愛しき過去にさよならを−5
なんとかこの事態も解決したところで、唯斗は立香に呼び出された。医務室から自室に戻っている立香に呼ばれるということは、どこか具合が悪いのだろうか、と唯斗は心配しながら立香の部屋に駆けつける。
中に入ると、忍び込んでいるサーヴァントたちも今回ばかりは姿を消しており、立香が一人でベッドに横になっていた。
「立香?どうした?」
「ごめんね、呼び出しちゃって」
さすがに立香も立てないようで、ベッドの横を示されて唯斗も立香の隣に腰掛けると、おもむろに立香は唯斗を抱き締めた。
相変わらず唯斗より逞しい体に抱き込まれ、唯斗は目が点になる。
「…なんかあったのか」
「……うん。今回さ、すごい、たくさんの人を助けられなかった。目の前で、たくさん」
「っ…そうか」
どうやら、向こうで立香は多くを助けられなかったらしい。

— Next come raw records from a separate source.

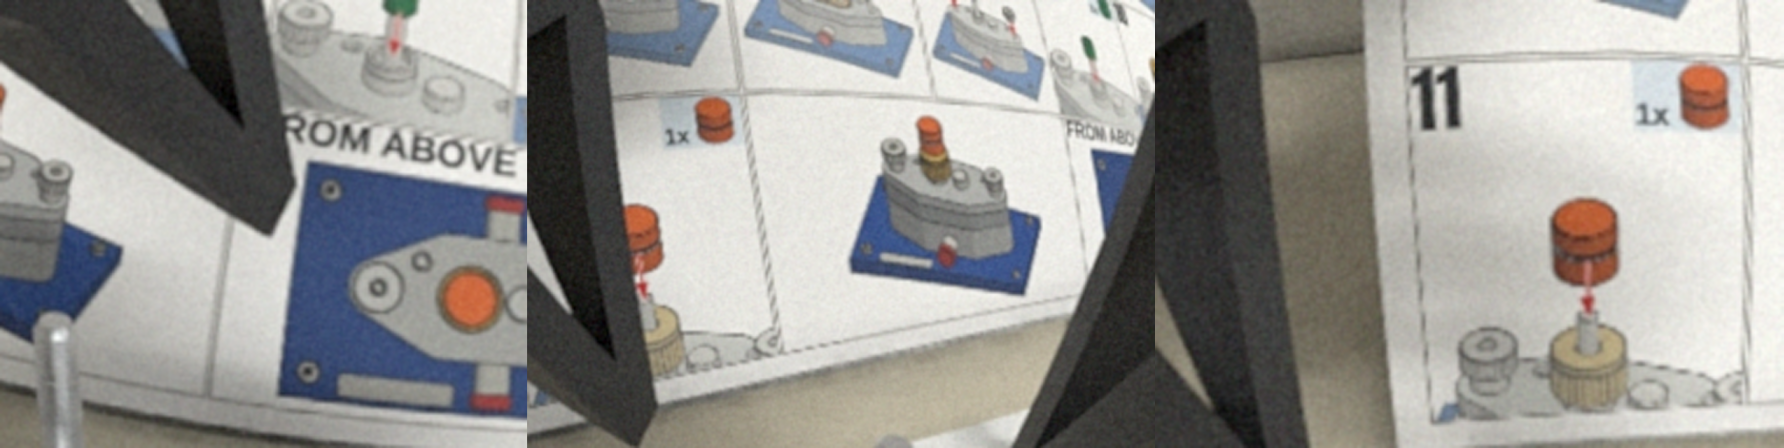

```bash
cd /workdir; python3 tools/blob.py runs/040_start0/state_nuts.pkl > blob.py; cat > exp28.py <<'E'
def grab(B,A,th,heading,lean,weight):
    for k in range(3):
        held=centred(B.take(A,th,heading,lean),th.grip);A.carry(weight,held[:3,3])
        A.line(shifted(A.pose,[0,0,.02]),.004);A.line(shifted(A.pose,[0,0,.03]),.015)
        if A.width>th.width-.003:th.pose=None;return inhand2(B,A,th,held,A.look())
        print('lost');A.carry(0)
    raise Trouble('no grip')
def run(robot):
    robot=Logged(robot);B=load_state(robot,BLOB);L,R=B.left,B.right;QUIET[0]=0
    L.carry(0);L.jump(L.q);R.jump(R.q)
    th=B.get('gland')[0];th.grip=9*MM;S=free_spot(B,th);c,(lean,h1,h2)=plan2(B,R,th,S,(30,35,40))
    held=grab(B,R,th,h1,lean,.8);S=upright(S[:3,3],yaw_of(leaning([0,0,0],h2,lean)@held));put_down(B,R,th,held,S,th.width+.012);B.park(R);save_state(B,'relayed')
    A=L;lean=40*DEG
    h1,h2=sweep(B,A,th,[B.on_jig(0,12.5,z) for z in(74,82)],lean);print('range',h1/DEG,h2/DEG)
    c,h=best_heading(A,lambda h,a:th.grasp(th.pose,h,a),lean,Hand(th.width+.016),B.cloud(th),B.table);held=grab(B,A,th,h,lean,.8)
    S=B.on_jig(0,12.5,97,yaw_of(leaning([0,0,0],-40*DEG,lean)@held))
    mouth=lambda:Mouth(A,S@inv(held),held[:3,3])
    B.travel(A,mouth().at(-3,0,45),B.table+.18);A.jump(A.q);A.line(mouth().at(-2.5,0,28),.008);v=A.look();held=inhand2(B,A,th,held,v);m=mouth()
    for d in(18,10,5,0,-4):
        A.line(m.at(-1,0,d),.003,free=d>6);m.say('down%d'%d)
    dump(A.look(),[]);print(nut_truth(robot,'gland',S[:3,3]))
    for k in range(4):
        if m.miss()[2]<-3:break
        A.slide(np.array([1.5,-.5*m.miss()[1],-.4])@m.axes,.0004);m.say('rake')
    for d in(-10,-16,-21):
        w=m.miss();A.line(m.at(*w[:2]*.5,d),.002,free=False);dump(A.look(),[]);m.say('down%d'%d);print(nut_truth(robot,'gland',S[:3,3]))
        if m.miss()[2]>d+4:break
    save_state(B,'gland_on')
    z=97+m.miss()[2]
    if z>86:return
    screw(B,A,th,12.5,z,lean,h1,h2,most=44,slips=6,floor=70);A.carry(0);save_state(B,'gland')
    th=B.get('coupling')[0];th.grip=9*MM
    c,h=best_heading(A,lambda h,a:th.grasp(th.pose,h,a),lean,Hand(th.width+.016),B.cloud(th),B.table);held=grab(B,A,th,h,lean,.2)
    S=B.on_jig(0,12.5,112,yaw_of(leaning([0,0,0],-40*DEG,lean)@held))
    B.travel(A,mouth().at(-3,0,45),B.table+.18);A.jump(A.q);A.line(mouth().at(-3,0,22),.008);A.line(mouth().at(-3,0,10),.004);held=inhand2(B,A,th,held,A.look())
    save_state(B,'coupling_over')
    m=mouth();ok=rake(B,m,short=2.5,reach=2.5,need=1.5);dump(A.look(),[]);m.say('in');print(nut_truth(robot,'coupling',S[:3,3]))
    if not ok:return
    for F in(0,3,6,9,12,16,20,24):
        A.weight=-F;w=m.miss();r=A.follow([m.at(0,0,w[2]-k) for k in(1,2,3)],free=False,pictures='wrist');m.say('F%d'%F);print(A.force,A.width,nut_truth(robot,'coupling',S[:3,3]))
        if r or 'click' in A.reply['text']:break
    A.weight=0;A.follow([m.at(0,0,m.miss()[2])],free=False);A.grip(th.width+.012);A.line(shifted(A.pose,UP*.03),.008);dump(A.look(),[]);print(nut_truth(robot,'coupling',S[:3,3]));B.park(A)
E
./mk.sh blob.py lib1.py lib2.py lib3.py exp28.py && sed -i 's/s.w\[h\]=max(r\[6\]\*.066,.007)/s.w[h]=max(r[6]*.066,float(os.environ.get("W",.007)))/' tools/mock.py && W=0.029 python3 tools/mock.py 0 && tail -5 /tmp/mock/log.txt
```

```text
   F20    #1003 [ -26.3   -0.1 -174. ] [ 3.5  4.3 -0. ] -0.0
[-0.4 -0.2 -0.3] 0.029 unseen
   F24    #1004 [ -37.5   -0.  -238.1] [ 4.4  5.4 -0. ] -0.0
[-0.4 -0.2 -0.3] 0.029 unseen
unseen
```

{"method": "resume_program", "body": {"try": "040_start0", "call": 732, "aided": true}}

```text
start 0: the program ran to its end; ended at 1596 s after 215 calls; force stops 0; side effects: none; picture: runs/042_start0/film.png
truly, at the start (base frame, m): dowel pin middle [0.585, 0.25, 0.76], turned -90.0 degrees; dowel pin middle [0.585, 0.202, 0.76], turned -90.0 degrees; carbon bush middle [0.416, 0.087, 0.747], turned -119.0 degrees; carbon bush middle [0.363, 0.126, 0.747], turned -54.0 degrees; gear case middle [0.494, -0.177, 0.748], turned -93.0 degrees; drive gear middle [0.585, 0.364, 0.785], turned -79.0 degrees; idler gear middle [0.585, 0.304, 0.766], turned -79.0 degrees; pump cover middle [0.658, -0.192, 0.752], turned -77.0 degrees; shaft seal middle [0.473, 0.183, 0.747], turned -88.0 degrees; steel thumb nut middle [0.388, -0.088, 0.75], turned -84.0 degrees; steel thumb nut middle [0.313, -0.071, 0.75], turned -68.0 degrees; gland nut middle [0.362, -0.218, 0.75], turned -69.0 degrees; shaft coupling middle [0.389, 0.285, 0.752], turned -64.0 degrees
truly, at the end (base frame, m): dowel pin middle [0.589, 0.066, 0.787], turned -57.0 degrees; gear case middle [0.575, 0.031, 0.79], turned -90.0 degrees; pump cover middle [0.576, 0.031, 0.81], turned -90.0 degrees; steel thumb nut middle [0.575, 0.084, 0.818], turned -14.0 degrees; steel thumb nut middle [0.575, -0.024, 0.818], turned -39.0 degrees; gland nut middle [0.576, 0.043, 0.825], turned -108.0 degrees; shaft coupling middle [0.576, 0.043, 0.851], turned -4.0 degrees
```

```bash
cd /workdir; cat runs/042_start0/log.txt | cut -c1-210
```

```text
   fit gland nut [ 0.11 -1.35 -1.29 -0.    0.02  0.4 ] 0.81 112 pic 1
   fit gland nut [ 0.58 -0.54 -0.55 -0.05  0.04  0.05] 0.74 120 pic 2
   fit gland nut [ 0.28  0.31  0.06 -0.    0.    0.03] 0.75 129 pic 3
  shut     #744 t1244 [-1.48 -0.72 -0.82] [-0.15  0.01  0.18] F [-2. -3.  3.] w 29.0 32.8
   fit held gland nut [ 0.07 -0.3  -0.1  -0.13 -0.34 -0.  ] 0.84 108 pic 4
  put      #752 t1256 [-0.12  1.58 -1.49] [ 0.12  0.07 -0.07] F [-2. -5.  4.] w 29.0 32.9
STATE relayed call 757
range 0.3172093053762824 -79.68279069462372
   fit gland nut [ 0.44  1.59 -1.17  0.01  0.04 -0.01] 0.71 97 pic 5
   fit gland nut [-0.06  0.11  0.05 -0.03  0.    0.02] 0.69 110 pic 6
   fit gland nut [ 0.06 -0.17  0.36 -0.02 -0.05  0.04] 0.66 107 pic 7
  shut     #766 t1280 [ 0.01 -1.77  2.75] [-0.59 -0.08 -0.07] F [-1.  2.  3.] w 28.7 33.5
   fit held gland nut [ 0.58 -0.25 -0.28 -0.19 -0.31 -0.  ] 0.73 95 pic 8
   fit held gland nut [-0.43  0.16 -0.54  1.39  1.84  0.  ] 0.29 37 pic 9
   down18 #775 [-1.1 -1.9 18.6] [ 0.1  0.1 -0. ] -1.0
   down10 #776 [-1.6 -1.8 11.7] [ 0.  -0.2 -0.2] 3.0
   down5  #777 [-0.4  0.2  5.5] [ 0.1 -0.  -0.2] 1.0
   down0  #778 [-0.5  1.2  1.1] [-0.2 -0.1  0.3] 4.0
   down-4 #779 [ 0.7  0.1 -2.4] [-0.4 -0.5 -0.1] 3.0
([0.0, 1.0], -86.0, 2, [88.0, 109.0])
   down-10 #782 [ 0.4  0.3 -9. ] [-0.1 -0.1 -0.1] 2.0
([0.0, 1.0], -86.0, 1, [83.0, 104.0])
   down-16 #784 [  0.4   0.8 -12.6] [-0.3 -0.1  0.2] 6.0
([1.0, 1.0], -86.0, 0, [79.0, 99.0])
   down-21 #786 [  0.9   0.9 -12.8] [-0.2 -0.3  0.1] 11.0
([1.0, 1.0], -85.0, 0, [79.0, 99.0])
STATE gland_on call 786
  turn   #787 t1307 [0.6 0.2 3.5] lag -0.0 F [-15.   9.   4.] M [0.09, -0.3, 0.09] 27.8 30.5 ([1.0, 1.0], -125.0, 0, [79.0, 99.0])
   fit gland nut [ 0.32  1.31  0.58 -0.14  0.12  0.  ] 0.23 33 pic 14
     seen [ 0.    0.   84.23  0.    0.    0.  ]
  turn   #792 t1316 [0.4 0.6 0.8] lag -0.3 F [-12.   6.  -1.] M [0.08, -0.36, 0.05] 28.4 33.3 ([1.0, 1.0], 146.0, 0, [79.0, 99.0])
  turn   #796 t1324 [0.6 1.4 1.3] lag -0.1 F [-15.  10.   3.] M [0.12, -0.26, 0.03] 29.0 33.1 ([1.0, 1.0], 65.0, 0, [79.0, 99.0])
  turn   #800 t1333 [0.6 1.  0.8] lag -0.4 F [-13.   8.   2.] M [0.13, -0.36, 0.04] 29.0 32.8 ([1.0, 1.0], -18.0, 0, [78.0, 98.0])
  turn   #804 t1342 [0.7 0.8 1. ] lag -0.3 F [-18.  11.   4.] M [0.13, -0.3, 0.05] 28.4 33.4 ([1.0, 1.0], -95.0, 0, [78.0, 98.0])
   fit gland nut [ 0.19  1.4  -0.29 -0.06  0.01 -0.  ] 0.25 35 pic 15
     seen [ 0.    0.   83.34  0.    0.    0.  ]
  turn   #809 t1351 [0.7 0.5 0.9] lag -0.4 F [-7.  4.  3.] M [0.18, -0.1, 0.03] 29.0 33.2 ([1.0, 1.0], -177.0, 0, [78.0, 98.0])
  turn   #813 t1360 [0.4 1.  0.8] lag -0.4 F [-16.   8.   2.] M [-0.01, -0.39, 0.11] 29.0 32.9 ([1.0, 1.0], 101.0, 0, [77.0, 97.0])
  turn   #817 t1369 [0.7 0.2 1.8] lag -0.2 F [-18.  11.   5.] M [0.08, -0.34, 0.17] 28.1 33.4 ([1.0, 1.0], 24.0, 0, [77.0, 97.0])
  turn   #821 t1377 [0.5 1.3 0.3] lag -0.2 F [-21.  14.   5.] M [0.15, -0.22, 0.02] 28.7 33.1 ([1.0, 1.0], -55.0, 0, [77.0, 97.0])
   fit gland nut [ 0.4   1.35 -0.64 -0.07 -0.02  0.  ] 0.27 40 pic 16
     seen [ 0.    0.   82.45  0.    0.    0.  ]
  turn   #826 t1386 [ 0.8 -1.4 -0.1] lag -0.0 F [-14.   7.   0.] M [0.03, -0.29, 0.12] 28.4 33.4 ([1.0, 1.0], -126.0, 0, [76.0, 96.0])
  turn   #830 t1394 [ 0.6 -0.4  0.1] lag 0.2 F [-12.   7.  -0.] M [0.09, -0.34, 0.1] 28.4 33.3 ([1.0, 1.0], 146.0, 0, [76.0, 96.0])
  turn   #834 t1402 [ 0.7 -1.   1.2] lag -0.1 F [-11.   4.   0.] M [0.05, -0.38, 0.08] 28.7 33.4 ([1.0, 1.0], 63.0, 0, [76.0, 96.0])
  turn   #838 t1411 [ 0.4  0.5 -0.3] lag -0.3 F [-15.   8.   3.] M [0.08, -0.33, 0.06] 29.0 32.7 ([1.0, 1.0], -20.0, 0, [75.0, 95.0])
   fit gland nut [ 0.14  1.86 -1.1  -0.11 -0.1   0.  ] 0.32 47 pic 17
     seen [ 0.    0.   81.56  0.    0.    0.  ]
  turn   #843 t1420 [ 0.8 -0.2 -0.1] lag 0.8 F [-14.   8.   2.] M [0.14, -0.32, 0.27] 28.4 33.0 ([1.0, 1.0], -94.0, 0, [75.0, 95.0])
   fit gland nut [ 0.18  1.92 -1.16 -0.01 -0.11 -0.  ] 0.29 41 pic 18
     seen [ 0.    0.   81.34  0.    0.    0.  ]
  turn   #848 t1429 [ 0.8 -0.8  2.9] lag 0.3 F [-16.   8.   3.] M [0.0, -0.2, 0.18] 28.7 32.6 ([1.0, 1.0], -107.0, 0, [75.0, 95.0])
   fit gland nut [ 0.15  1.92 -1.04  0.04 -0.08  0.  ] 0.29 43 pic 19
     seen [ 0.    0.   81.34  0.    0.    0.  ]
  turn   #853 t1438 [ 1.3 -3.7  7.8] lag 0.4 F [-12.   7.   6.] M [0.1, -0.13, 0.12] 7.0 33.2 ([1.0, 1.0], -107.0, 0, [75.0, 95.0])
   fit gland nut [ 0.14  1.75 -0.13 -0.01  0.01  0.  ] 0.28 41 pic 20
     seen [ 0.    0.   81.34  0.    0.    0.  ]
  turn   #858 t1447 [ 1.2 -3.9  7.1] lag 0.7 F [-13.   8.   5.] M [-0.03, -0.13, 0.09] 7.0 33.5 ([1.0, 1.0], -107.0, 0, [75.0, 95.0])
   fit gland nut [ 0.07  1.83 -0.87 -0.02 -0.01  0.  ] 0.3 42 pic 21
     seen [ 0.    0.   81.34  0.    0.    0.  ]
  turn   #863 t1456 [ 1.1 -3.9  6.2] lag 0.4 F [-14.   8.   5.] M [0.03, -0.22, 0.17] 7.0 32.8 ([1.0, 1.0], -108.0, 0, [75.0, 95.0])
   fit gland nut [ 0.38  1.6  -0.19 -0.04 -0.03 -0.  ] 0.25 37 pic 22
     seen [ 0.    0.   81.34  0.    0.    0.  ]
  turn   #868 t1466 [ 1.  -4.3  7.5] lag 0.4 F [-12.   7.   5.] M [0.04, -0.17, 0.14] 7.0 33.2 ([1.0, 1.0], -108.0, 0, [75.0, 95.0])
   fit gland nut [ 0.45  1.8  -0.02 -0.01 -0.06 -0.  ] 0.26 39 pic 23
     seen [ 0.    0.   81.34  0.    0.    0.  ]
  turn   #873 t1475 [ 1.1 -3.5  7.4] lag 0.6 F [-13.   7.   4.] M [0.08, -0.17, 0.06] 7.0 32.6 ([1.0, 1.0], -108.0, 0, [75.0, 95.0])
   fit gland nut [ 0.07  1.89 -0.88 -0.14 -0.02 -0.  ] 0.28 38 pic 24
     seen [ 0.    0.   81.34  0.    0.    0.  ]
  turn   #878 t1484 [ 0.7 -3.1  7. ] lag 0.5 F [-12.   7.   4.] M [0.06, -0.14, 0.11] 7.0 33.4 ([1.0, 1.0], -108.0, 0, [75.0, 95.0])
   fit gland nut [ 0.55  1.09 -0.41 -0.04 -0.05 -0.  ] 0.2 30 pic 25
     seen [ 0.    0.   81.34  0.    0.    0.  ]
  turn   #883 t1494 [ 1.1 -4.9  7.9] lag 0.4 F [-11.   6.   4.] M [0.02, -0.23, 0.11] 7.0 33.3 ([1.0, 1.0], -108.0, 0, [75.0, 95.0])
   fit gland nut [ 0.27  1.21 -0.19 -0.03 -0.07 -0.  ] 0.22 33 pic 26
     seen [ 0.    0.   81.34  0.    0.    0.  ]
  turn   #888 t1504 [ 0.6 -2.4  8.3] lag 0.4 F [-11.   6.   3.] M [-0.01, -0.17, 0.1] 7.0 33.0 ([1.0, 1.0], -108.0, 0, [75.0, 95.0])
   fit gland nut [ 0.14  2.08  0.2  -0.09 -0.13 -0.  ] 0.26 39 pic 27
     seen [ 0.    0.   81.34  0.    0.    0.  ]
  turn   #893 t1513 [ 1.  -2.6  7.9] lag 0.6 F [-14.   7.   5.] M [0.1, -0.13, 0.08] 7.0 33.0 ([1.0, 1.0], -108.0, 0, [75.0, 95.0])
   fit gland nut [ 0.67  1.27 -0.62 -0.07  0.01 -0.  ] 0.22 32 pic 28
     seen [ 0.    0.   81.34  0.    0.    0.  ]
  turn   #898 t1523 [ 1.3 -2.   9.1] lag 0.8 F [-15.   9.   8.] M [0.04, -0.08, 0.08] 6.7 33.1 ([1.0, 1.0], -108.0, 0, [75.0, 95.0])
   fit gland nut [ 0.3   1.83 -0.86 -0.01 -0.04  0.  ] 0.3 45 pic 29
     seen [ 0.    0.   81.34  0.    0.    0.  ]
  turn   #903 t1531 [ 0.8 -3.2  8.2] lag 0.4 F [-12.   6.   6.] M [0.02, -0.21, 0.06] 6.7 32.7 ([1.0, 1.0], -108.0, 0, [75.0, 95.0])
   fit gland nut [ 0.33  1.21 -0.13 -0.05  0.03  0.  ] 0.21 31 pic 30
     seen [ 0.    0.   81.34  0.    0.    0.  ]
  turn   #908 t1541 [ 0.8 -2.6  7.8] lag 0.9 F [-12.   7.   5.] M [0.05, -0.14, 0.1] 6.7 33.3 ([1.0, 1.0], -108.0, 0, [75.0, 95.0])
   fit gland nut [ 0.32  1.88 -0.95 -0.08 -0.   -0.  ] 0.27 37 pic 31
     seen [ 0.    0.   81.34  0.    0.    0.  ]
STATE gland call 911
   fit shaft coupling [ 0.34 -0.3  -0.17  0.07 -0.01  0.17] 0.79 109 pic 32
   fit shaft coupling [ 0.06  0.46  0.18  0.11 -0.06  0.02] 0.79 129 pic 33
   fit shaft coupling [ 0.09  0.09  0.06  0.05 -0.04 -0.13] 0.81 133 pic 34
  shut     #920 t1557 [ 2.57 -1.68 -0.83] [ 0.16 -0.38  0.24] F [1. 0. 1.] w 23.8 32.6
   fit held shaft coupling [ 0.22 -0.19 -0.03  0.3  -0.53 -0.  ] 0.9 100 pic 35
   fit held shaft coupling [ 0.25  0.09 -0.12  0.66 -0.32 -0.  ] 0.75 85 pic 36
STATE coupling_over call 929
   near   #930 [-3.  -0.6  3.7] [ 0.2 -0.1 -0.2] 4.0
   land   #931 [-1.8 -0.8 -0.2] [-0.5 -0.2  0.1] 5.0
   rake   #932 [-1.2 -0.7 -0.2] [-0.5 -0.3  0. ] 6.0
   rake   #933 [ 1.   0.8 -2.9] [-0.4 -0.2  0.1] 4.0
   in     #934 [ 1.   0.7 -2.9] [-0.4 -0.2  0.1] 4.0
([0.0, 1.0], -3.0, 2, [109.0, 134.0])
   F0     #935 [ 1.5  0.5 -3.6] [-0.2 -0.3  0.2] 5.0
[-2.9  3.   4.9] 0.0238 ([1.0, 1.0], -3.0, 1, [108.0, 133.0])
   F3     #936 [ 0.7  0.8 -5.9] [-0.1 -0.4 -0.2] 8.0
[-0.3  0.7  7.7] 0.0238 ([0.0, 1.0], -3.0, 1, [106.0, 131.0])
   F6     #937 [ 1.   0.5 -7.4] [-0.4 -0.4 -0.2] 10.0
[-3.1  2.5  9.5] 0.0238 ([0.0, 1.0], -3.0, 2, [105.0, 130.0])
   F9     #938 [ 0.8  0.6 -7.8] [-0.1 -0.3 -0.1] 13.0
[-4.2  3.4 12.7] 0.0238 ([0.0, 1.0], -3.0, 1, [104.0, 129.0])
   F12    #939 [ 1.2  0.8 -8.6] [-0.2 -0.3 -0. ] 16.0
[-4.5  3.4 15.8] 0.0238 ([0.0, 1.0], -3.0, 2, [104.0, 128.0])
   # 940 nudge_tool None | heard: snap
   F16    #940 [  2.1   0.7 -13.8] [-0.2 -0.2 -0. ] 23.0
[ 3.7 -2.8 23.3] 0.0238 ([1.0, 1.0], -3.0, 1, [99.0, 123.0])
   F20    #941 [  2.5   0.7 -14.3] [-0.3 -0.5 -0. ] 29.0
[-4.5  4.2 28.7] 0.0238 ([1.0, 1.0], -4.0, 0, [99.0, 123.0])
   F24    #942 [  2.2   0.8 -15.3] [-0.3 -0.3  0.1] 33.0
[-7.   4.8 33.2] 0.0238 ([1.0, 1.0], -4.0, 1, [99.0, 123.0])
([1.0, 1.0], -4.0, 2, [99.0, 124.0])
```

結果的に、立香たちが成し遂げた穢土城の破壊は、あの世界のすべての人々を救っているはずだが、目の前で助けられなかった人々のことが立香には今も脳裏に浮かぶようだ。
当然だろう、唯斗だってきっとそうなるし、心優しい立香ならなおさらだ。
「…唯斗がいればな、って、俺ずっと思ってた」
「え…」
「唯斗が一緒にいてくれれば、たくさんの人を守れたし、小太郎をつらい目に遭わせなかったし、武蔵ちゃんも死なずに済んだ」
立香はかなり参っているようだ。ここまで弱音を吐くところは初めて見た。
いや、似たようなことはあった。新宿のあと、ロマニがいないことを改めて実感して参っていた立香を、まったく同じように励ました覚えがある。
そうやって、立香が唯斗に対して弱いところを見せてくれることが嬉しい。ガウェインやアーサー、サンソンがずっと唯斗に言ってくれていることでもあるのだろう。頼られると嬉しいというのは、きっとこういう感情だ。
「…俺もさ、グランドオーダー中は、ずっと立香に劣等感を感じてた」
「えっ、唯斗が?」
立香は唯斗の言葉が意外だったのか、体を離してキョトンとする。確かに、魔術では唯斗の方がはるかに優秀だったかもしれないが、それが重要なことではないのだと、二人ともよく知っている。
「俺は立香みたいになれなかったから。それまでの人生、立香みたいに善人でいられなかった。もちろん、今はそうじゃないって分かってる。でも、俺は本当はいらなくて、立香だけいればグランドオーダーが成功するって確信したのは、立香のそういう人間性が俺にはないもので、それこそが人理を救うに相応しかったからだ」
「唯斗……」
立香は、唯斗が自分を卑下するために言っているのではなく、単純に当時はそう思っていた、という話であることを理解している。
これを直接立香に話したのはこれが初めてだが、今こそ話せてよかったとも思う。
「…俺はさ、慰めたり、気分転換させたりってこと、できねぇけど。立香が感じた悔しさも悲しさも、共有できる。同じ、カルデアのマスターだから。一人にしないって、何度か言ったし、こうやって俺のこと呼んでくれたのも嬉しかった」
「…うん、ありがと。俺さ、唯斗がルルハワで俺のために天草とか鈴鹿とかと時間作ってくれたって、なぎこさんに聞いちゃったんだ」
「……え、マジで」
「マジ。そんとき、唯斗は本当に優しいな、好きだなって思ったけど、やっぱ今も同じように思うよ。唯斗がカルデアにいてくれてよかった」
あのときのことが立香にバレていたというのは気恥ずかしいが、立香が本当に嬉しそうに唯斗を改めて抱き締めてきたため、その背中を撫でるに留める。
バビロニアでも、唯斗は立香を一人にしないと告げた。あのときから変わっていない。立香とただ一人、立場を同じくするからこそ、唯斗にしかできないことがある。
それは義務感でもなんでもなく、隣でいつも一緒に戦う仲間への、自然な感情だった。